A generic notary may not be familiar with the nuances of DAFT applications. The consequence is delays, rejections, and wasted money. The solution is to engage a corporate service provider that specializes in helping foreign entrepreneurs. Intercompany Solutions, for example, works with a network of experienced notaries who understand DAFT requirements.
They ensure your deed of incorporation is correct and that your business plan aligns with the legal setup. This professional guidance is invaluable and often saves time and money in the long run. Their fixed-fee model also provides cost certainty, unlike traditional hourly billing.
Mistake 7: Forgetting About the Renewal Process
Many applicants focus solely on getting the initial DAFT visa and forget that it must be renewed after two years.
The renewal requires proving that your business is active and generating sufficient income. A business plan that doesn’t outline milestones for the first two years sets you up for failure at renewal time.

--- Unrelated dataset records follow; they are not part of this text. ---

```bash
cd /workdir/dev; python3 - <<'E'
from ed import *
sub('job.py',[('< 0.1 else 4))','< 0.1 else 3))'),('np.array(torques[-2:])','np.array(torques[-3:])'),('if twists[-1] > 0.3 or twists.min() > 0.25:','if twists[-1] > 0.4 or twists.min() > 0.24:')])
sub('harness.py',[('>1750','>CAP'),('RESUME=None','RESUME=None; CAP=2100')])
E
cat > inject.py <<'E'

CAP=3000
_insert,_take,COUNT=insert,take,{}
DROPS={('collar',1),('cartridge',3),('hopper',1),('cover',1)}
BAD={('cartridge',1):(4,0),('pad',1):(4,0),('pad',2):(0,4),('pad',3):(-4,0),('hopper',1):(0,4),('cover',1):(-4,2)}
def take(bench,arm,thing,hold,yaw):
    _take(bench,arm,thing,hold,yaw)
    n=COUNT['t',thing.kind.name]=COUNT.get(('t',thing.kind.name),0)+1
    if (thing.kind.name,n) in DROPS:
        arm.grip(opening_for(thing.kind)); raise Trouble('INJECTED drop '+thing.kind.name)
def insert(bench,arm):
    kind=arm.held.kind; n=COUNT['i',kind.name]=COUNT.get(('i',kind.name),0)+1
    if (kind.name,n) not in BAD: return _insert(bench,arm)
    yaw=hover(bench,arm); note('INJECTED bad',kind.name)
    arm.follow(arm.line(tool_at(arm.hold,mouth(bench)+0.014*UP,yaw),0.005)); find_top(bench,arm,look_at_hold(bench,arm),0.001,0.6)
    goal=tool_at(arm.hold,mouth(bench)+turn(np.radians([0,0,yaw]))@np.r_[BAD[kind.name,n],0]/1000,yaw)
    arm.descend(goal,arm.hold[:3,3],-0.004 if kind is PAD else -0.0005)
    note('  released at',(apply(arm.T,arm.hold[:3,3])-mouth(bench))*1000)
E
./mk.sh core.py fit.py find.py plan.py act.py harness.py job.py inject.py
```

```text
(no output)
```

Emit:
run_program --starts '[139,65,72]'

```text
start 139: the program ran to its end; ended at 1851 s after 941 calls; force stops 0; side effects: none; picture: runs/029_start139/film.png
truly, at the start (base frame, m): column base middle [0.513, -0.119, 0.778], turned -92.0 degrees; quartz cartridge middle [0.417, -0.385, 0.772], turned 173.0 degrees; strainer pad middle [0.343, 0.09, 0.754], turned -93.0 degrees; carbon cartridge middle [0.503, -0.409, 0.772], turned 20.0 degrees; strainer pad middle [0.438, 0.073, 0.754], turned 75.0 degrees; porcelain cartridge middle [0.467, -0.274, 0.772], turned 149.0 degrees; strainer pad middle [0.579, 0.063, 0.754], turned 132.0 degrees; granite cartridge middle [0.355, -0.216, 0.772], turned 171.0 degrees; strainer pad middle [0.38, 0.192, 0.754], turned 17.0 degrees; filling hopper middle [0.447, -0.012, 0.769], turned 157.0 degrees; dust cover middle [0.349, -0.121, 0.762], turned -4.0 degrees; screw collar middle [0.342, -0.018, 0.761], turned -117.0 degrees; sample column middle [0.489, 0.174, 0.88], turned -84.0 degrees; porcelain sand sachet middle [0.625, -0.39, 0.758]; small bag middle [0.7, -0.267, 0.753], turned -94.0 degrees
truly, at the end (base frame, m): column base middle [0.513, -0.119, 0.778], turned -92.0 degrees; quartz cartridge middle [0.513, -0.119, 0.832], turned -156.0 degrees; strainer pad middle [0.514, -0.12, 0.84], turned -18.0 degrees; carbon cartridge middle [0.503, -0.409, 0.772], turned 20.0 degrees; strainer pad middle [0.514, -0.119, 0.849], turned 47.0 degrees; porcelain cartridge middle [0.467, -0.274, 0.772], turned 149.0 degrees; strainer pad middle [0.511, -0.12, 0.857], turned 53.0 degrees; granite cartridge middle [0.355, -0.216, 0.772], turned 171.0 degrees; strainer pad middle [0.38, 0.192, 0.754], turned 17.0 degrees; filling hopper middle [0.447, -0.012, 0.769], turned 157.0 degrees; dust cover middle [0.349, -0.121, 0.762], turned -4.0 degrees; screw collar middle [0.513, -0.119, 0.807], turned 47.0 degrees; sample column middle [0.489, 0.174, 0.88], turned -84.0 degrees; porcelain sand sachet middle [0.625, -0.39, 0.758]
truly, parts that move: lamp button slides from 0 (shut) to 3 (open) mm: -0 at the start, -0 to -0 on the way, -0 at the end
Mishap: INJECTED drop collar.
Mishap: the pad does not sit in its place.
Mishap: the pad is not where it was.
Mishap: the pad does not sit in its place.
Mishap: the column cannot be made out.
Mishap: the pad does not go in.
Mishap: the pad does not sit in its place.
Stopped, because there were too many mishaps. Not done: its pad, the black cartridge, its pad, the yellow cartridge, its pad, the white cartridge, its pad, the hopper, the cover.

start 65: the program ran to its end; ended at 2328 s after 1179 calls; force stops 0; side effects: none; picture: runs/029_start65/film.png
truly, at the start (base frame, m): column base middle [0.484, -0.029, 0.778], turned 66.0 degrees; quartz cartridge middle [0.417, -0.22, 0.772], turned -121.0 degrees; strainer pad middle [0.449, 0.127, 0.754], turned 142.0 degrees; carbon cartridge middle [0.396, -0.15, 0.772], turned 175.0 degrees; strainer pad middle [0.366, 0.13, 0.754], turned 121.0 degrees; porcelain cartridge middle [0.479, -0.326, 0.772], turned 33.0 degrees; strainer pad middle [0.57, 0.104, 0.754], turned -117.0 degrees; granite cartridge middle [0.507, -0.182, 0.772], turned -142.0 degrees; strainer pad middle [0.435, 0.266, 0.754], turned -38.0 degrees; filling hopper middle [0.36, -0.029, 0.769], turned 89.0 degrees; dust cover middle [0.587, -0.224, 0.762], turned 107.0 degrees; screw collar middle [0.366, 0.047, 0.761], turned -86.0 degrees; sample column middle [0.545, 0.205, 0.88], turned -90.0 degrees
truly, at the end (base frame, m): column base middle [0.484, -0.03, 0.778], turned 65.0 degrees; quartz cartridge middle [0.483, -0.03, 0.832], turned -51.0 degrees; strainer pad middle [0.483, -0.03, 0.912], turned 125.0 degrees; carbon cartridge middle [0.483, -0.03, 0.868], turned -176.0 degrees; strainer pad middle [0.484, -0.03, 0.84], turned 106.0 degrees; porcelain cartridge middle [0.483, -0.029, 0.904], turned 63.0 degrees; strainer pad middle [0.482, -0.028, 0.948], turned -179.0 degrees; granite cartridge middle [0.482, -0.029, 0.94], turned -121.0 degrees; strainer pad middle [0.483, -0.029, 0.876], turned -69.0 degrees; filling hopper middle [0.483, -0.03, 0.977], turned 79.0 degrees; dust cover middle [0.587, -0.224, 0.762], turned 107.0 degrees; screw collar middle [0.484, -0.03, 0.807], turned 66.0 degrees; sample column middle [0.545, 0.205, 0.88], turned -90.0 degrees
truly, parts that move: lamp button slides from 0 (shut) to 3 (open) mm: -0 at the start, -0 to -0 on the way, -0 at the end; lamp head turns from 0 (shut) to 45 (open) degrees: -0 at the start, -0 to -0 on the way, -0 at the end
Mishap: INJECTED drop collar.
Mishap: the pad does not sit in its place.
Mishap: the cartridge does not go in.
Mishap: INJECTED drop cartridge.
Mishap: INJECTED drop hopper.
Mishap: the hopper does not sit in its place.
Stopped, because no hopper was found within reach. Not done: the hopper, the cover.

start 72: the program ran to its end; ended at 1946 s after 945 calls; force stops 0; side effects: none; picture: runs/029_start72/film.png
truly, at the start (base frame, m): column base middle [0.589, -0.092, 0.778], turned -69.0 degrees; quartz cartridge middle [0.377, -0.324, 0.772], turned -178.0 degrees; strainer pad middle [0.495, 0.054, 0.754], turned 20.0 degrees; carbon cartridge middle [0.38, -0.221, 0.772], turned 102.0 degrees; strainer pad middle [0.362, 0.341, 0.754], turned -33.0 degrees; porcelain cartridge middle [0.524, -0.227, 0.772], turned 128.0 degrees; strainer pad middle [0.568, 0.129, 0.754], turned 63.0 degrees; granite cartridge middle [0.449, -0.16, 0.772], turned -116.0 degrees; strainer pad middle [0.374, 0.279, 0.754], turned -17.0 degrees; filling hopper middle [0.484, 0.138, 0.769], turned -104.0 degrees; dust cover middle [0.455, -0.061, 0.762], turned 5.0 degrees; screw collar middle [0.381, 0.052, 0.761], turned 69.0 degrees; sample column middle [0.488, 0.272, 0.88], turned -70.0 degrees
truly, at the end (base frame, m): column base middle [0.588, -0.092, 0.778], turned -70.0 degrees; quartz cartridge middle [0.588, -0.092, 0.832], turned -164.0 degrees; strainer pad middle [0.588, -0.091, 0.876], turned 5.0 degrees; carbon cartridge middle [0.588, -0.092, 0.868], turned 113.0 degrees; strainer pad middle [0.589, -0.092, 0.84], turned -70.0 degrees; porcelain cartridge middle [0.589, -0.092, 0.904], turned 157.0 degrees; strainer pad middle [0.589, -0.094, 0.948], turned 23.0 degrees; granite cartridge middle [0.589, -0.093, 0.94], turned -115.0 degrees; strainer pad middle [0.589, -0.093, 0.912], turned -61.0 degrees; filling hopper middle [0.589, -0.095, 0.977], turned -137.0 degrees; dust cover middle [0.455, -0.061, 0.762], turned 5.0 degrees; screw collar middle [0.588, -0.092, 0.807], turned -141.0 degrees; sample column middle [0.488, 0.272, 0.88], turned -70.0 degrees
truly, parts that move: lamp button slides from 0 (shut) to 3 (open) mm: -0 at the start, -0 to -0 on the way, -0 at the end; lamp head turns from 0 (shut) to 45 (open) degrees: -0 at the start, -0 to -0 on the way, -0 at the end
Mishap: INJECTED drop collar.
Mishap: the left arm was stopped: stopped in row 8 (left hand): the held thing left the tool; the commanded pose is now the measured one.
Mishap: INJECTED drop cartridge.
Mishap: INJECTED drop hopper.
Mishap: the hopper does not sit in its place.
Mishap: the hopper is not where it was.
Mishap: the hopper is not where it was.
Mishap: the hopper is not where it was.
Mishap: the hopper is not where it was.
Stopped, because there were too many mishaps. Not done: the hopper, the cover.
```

The IND will want to see invoices, contracts, and financial records demonstrating real business activity. This oversight can lead to visa denial upon renewal, forcing you to leave the Netherlands. The solution is to ensure you meet the DAFT visa business plan requirements from the start. Set clear, measurable goals for the first 24 months.
Include a timeline for acquiring clients, reaching revenue targets, and expanding operations.
A service provider like Intercompany Solutions can assist with ongoing compliance, including bookkeeping and tax returns, ensuring you have the necessary documentation ready for renewal.
Preventive Checklist for a Solid DAFT Application
- Define Your Business Concretely: Avoid vague terms. Specify your services, products, target market, and unique selling point.
- Research the Dutch Market: Show you understand local competition and how your business fits into the Dutch economy.
- Create Realistic Financials: Project conservative revenue and expenses. Ensure you have sufficient personal funds (€2,200+/month) and business capital.
- Outline Your Operational Plan: Detail your marketing, sales, and day-to-day operations. Include plans for VAT registration and a Dutch bank account.
- Address Tax and Compliance: Mention KvK registration, VAT, and corporate tax. Understand your ongoing obligations.
- Use a Specialist Notary/Provider: Engage a firm like Intercompany Solutions to ensure legal documents are correct and IND-compliant.
- Plan for Renewal: Set 24-month milestones for revenue and client acquisition to prove business activity at renewal.
- Seek Professional Help: Consider a corporate service provider to guide you through formation, tax, and compliance, especially if you’re unfamiliar with Dutch systems.
By avoiding these common mistakes and preparing a thorough, realistic business plan, you significantly increase your chances of a successful application under the Dutch American Friendship Treaty (DAFT). The key is to treat the business plan not as a formality, but as the foundation of your new life in the Netherlands.